Didier Erasme au XVIe siècle et La Fontaine au XVIIe ; Diderot, Voltaire et Rousseau au XVIIIe siècle ; Honoré de Balzac, Victor Hugo et Emile Zola au XIXe ; Louis Aragon au XXe siècle : tous ont cherché par leur écriture à défendre un idéal, dénoncer une injustice ou promouvoir une cause. Bien que fort variés, les textes littéraires se réunissent souvent sous une visée argumentative, contestataire, que l'époque et le milieu définiront pour chaque œuvre. En effet, la littérature apparaît souvent comme un moyen privilégié de soutenir une opinion, par le pouvoir de fascination qu'elle peut avoir sur le lecteur.
Comment les textes littéraires peuvent-ils constituer une arme de contestation si puissante pour l'écrivain ?
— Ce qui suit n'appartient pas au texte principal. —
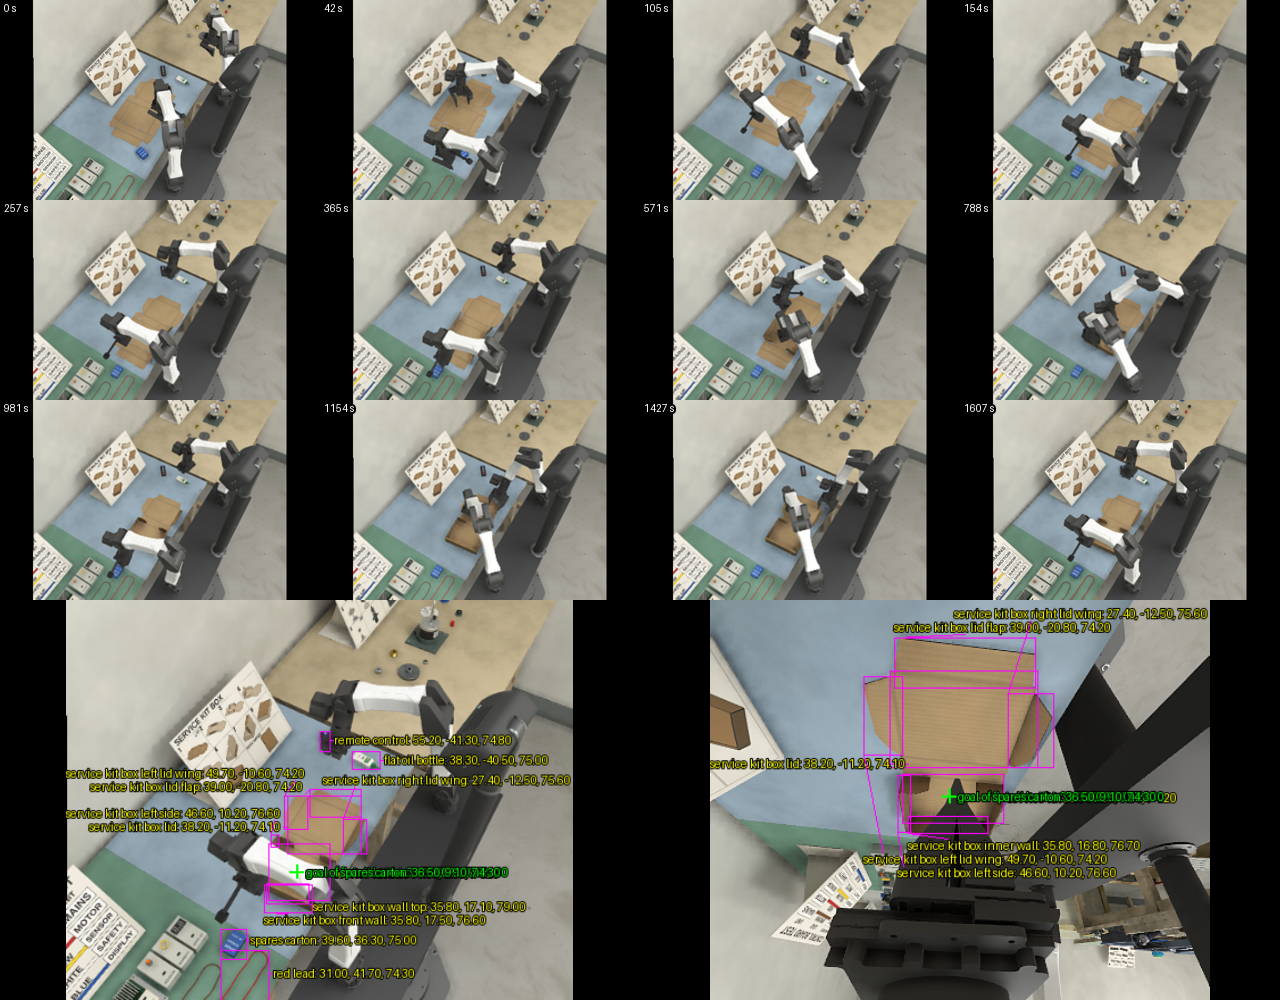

La défense de la cause peut être explicite, comme c'est le cas dans les traités ou les essais, mais elle peut aussi revêtir différentes formes plus divertissantes : le texte littéraire, quel qu'il soit, est donc un moyen efficace et sa puissance à défendre une œuvre n'est que relative.
[...] Cependant, certains romans à visée didactique restent ambigus : le but recherché peut en effet être dissimulé sous le récit de fiction. Ainsi avec Manon Lescaut (1731), l'Abbé Prévost qui voulut dénoncer les effets néfastes de la passion et le libertinage amoureux aussi bien que social et moral fut lui-même accusé d'être libertin. Le théâtre (la tribune pour les idées selon Victor Hugo) est lui aussi un puissant vecteur puisqu'il donne à voir et à entendre, impliquant ainsi davantage le lecteur (tirades de Figaro dans Le Mariage de Figaro ou la Folle Journée de Beaumarchais). [...]
[...] Il peut ainsi utiliser différents procédés, afin de forcer le lecteur à réagir : le paradoxe ou les questions rhétoriques qui permettent d'impliquer le lecteur dans le raisonnement. Celui-ci pourra relever d'une logique parfaite, par l'utilisation de syllogismes, fréquents chez Voltaire (en témoigne l'article Torture de son Dictionnaire Philosophique Portatif), afin de souligner la justesse de la démonstration et de l'analyse. L'auteur s'attache de plus bien souvent à varier les arguments afin de donner plus de force à ses idées (argument d'autorité, argument ad personam ) et à mettre en place un va-et-vient permanent entre l'appel à la raison (convaincre) ou aux sentiments (persuader). [...]
[...] Dans Le Pour et le Contre, l'Abbé Prévost expose lui aussi diverses idées traversant le Siècle des Lumières tout comme Montesquieu dans De l'Esprit des Lois : les philosophes des Lumières passent ainsi à la lumière de la raison tout ce qui leur semble injustement prédéfini et inique. En ce sens, certaines de leurs œuvres, traités ou essais, ne seront que le reflet de leur raison : ordre et précision. Cependant, si ces formes d'argumentation ont eu un essor considérable au XVIIIe siècle, elles se rencontrent dès la naissance de la littérature et Ovide, aussi bien qu'Aristote ou Platon usent de l'argumentation dans leurs discours. [...]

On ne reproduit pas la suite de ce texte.